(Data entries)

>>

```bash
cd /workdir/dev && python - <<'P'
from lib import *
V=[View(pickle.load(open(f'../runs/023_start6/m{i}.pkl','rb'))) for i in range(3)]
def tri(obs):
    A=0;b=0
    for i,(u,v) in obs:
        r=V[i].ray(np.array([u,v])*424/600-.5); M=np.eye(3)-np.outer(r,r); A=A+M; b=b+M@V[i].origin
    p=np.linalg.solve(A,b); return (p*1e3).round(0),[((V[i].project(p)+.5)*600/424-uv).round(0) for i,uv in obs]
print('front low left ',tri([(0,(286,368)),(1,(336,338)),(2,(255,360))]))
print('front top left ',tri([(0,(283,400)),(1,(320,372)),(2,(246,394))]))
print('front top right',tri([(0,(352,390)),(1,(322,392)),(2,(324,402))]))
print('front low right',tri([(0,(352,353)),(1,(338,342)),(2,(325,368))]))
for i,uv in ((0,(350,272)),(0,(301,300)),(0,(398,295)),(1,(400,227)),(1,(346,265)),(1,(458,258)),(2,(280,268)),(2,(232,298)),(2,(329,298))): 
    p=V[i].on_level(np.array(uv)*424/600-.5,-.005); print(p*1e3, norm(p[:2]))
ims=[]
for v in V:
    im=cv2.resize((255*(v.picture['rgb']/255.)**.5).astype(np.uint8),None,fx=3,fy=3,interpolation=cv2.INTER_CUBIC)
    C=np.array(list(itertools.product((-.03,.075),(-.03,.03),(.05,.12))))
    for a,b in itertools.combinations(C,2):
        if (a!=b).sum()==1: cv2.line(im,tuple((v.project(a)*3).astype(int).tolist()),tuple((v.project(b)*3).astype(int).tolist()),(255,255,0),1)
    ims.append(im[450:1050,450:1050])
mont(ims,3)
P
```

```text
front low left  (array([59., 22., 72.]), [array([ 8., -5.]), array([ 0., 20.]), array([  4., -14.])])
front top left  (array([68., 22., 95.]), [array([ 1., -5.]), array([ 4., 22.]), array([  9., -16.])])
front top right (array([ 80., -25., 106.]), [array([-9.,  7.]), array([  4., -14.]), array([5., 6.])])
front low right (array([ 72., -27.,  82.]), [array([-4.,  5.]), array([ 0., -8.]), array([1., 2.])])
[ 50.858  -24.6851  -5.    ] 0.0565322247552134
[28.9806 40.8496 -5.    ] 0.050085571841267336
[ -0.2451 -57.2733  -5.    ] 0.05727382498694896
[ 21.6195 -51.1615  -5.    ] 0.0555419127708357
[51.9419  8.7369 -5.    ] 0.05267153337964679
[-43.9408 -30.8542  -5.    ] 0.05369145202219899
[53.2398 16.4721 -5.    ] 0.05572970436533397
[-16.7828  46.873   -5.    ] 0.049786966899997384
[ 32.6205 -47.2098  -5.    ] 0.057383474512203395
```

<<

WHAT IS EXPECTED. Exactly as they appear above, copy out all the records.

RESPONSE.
```bash
cd /workdir/dev && python - <<'P'
from lib import *
V=[View(pickle.load(open(f'../runs/023_start6/m{i}.pkl','rb'))) for i in range(3)]
def tri(obs):
    A=0;b=0
    for i,(u,v) in obs:
        r=V[i].ray(np.array([u,v])*424/600-.5); M=np.eye(3)-np.outer(r,r); A=A+M; b=b+M@V[i].origin
    p=np.linalg.solve(A,b); return (p*1e3).round(0),[((V[i].project(p)+.5)*600/424-uv).round(0) for i,uv in obs]
print('front low left ',tri([(0,(286,368)),(1,(336,338)),(2,(255,360))]))
print('front top left ',tri([(0,(283,400)),(1,(320,372)),(2,(246,394))]))
print('front top right',tri([(0,(352,390)),(1,(322,392)),(2,(324,402))]))
print('front low right',tri([(0,(352,353)),(1,(338,342)),(2,(325,368))]))
for i,uv in ((0,(350,272)),(0,(301,300)),(0,(398,295)),(1,(400,227)),(1,(346,265)),(1,(458,258)),(2,(280,268)),(2,(232,298)),(2,(329,298))): 
    p=V[i].on_level(np.array(uv)*424/600-.5,-.005); print(p*1e3, norm(p[:2]))
ims=[]
for v in V:
    im=cv2.resize((255*(v.picture['rgb']/255.)**.5).astype(np.uint8),None,fx=3,fy=3,interpolation=cv2.INTER_CUBIC)
    C=np.array(list(itertools.product((-.03,.075),(-.03,.03),(.05,.12))))
    for a,b in itertools.combinations(C,2):
        if (a!=b).sum()==1: cv2.line(im,tuple((v.project(a)*3).astype(int).tolist()),tuple((v.project(b)*3).astype(int).tolist()),(255,255,0),1)
    ims.append(im[450:1050,450:1050])
mont(ims,3)
P
```

```text
front low left  (array([59., 22., 72.]), [array([ 8., -5.]), array([ 0., 20.]), array([  4., -14.])])
front top left  (array([68., 22., 95.]), [array([ 1., -5.]), array([ 4., 22.]), array([  9., -16.])])
front top right (array([ 80., -25., 106.]), [array([-9.,  7.]), array([  4., -14.]), array([5., 6.])])
front low right (array([ 72., -27.,  82.]), [array([-4.,  5.]), array([ 0., -8.]), array([1., 2.])])
[ 50.858  -24.6851  -5.    ] 0.0565322247552134
[28.9806 40.8496 -5.    ] 0.050085571841267336
[ -0.2451 -57.2733  -5.    ] 0.05727382498694896
[ 21.6195 -51.1615  -5.    ] 0.0555419127708357
[51.9419  8.7369 -5.    ] 0.05267153337964679
[-43.9408 -30.8542  -5.    ] 0.05369145202219899
[53.2398 16.4721 -5.    ] 0.05572970436533397
[-16.7828  46.873   -5.    ] 0.049786966899997384
[ 32.6205 -47.2098  -5.    ] 0.057383474512203395
```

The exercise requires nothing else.